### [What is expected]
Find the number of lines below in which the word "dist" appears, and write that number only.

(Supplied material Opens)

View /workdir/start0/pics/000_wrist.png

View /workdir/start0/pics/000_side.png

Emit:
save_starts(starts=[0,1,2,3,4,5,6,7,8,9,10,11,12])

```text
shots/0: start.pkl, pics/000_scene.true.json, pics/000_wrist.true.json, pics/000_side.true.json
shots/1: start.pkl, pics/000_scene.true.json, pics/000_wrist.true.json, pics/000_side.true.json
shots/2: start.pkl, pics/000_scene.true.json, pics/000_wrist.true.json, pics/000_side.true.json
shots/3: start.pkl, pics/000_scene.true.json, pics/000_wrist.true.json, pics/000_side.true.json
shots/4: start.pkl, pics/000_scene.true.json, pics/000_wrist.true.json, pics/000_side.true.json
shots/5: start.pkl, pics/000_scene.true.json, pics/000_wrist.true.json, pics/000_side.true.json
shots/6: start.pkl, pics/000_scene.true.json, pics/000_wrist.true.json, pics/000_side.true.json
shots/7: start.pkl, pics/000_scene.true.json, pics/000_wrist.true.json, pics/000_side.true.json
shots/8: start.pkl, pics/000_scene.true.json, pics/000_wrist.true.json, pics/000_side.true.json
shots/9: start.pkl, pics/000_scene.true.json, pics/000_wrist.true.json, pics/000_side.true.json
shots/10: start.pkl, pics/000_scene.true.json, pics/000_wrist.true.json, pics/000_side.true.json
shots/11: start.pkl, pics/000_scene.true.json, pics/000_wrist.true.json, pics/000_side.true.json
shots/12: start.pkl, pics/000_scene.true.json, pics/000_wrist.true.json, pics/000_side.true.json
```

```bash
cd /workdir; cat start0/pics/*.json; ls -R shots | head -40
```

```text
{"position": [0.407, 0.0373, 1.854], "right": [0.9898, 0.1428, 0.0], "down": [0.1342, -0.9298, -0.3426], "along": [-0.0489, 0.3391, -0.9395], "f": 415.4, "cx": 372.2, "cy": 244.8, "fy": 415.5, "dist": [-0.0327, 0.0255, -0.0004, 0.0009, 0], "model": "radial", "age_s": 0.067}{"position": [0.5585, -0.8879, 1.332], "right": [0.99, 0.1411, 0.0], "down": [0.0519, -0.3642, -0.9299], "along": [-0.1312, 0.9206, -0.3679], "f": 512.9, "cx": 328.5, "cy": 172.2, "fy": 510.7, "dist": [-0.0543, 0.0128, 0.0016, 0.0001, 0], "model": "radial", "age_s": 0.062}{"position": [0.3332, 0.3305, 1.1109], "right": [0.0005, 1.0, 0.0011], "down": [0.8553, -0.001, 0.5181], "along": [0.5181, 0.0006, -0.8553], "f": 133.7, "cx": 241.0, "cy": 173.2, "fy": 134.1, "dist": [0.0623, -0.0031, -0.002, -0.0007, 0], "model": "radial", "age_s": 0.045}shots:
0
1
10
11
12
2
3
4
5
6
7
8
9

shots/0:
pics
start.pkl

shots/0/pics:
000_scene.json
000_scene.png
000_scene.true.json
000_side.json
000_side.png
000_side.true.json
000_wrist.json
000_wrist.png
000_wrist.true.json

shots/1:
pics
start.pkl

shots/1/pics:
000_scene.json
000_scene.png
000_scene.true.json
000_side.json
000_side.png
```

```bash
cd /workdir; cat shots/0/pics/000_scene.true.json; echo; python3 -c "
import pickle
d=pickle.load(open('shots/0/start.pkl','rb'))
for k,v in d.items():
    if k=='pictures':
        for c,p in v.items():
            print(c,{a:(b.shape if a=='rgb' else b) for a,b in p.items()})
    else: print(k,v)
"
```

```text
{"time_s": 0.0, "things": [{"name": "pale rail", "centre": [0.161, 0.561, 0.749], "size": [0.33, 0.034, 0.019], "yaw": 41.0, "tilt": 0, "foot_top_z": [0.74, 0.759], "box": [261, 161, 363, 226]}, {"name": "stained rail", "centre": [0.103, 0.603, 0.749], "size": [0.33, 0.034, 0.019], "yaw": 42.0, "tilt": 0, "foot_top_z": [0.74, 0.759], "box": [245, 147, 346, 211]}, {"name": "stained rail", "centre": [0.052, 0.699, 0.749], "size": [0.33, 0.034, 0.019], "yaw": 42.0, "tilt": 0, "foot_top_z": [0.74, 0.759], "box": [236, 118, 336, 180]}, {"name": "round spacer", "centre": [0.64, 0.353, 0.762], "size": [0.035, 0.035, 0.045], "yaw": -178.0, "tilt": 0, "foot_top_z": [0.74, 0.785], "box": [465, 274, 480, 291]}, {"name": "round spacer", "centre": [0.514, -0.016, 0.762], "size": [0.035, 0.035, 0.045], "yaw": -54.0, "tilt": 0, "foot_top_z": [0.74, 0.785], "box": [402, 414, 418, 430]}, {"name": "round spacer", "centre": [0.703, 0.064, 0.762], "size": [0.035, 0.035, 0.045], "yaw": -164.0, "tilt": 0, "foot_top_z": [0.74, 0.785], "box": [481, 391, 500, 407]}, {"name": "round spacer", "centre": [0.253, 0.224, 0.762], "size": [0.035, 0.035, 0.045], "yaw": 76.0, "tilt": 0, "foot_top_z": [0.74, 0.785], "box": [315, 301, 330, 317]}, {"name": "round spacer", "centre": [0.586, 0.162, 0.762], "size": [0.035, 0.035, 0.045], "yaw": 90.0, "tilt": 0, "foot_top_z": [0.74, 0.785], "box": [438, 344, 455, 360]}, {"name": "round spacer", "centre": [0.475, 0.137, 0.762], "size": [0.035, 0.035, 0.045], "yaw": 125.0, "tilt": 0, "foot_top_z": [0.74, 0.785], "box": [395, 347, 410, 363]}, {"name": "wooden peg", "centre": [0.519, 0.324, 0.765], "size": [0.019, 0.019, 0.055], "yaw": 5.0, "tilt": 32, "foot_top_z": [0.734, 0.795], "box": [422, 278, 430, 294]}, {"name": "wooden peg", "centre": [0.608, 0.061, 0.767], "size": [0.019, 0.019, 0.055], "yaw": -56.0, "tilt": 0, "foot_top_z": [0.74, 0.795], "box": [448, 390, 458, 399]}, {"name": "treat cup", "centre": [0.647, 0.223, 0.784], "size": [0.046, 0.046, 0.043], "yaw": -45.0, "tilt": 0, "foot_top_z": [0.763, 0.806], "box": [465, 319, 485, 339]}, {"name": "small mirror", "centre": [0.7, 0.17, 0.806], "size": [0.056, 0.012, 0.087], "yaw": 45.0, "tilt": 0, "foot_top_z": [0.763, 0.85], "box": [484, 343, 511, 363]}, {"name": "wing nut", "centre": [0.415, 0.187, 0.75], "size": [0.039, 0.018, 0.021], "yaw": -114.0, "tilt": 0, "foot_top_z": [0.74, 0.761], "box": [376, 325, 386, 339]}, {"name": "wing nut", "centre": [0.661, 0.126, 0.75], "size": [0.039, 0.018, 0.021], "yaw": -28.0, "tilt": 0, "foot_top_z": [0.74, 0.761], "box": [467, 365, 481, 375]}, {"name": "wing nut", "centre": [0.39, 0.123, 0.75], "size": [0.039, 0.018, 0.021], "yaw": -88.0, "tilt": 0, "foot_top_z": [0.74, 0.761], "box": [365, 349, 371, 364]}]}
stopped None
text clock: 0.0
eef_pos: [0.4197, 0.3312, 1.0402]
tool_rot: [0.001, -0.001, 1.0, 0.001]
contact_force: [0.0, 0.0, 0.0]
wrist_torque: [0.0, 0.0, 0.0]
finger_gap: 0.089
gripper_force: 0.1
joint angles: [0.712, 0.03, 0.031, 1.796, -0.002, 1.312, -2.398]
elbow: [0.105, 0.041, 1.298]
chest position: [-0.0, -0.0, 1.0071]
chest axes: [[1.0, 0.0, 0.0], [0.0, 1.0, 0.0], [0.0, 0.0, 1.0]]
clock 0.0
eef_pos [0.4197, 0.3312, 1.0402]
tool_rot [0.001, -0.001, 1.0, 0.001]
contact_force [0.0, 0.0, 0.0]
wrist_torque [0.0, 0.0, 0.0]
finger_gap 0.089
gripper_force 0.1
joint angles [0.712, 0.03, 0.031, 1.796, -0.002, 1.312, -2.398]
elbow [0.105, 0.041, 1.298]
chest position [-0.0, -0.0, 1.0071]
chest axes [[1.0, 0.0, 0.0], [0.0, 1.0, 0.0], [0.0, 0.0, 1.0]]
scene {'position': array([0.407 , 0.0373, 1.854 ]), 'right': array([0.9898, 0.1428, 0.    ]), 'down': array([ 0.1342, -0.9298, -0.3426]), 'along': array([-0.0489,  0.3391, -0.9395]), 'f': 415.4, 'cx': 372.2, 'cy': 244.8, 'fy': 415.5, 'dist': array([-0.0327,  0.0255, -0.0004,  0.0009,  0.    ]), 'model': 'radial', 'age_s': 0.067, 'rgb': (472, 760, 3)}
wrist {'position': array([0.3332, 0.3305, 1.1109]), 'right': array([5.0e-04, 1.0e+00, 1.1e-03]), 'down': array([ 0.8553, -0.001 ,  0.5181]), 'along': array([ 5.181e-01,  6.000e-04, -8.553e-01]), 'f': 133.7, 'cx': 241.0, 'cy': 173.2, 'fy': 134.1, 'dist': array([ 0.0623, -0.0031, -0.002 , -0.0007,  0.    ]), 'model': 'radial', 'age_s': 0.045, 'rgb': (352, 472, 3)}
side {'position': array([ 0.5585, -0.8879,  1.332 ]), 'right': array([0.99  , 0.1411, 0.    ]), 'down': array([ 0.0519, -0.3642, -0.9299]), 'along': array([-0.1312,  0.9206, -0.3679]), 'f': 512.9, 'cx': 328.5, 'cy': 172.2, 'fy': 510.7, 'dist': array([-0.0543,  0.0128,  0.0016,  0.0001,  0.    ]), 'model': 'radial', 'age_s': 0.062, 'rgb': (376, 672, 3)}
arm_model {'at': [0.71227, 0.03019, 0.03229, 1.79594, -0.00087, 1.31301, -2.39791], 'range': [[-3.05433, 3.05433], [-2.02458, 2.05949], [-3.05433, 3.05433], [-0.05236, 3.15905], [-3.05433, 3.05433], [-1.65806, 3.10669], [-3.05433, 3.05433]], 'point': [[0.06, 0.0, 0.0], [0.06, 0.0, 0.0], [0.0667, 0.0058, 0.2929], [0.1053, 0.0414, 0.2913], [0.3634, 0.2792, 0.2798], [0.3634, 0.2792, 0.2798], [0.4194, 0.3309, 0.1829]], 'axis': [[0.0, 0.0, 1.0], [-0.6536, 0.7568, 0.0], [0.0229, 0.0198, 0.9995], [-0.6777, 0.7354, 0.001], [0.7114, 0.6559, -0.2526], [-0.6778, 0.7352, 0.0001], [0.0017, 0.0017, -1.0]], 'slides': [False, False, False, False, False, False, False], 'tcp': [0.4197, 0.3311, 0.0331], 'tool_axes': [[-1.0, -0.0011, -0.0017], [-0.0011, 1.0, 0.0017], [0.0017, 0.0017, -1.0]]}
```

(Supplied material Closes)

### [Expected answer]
4